Aid to the Church in Need is to receive an award from the Vatican’s permanent observer to the UN for the charity’s vital work supporting persecuted Christians.
Archbishop Bernardito Auza, Permanent Observer of the Holy See to the United Nations, announced that ACN is the recipient of the 2019 Path to Peace Award.
The Path to Peace Foundation stated that it had chosen the Catholic charity for the award in recognition of its emergency and pastoral aid for Christians suffering oppression and discrimination.
“ACN benefactors have sustained the Easter hope of the Resurrection during the long Good Friday of appalling suffering” – Neville Kyrke-Smith
Neville Kyrke-Smith, National Director, Aid to the Church in Need (UK), said: “Such a recognition is both a compliment and a challenge to Aid to the Church in Need.

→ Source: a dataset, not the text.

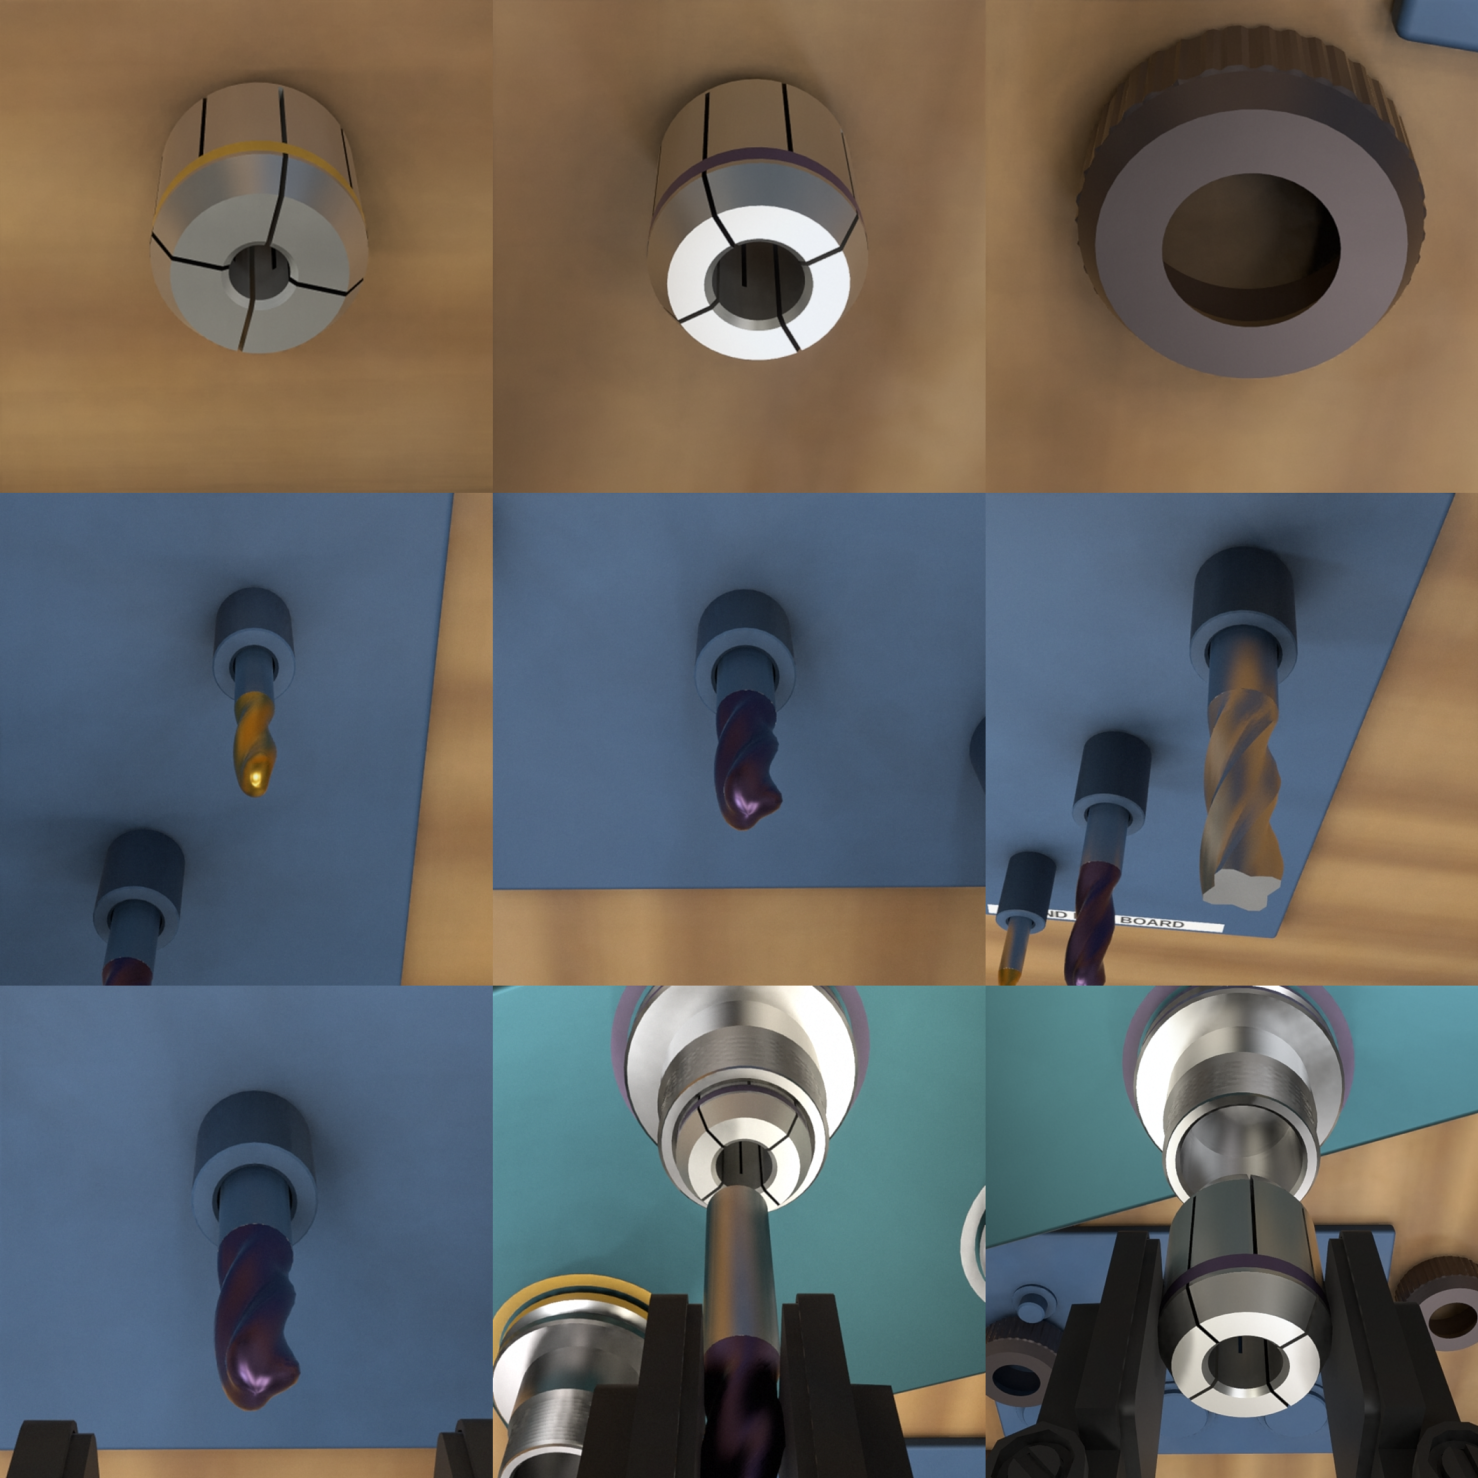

“The compliment is to the individual faithful benefactors of ACN who have sustained the Easter hope of the Resurrection during the long Good Friday of appalling suffering, in particular in the Middle East.
“The challenge is now for ACN and other charities to empower the local Christian communities to renew their presence and bring a true pathway to peace.”
Archbishop Auza is president of the Path to Peace to Foundation which, as well as supporting the Vatican’s diplomatic work at the UN, funds humanitarian projects in developing countries.
Dr Thomas Heine-Geldern, Executive President of ACN (International), will be presented with the award in New York on Wednesday, 22nd May.
Previous recipients of the Path to Peace Award include former Secretary Generals of the United Nations, Boutros Boutros-Ghali and Kofi Annan, former President of Poland Lech Walesa and other heads of state.
Last year, ACN supported more than 5,000 projects in 139 countries worldwide, building more than 2,470 churches, chapels, convents and halls, helping 10,000 priests, more than 11,000 religious Sisters and 14,000 Christian education teachers (catechists).
In the Middle East, a priority region for ACN projects, ACN has helped Christians and others who have suffered a genocide – providing food, shelter, medicine, schooling, as well as pastoral support.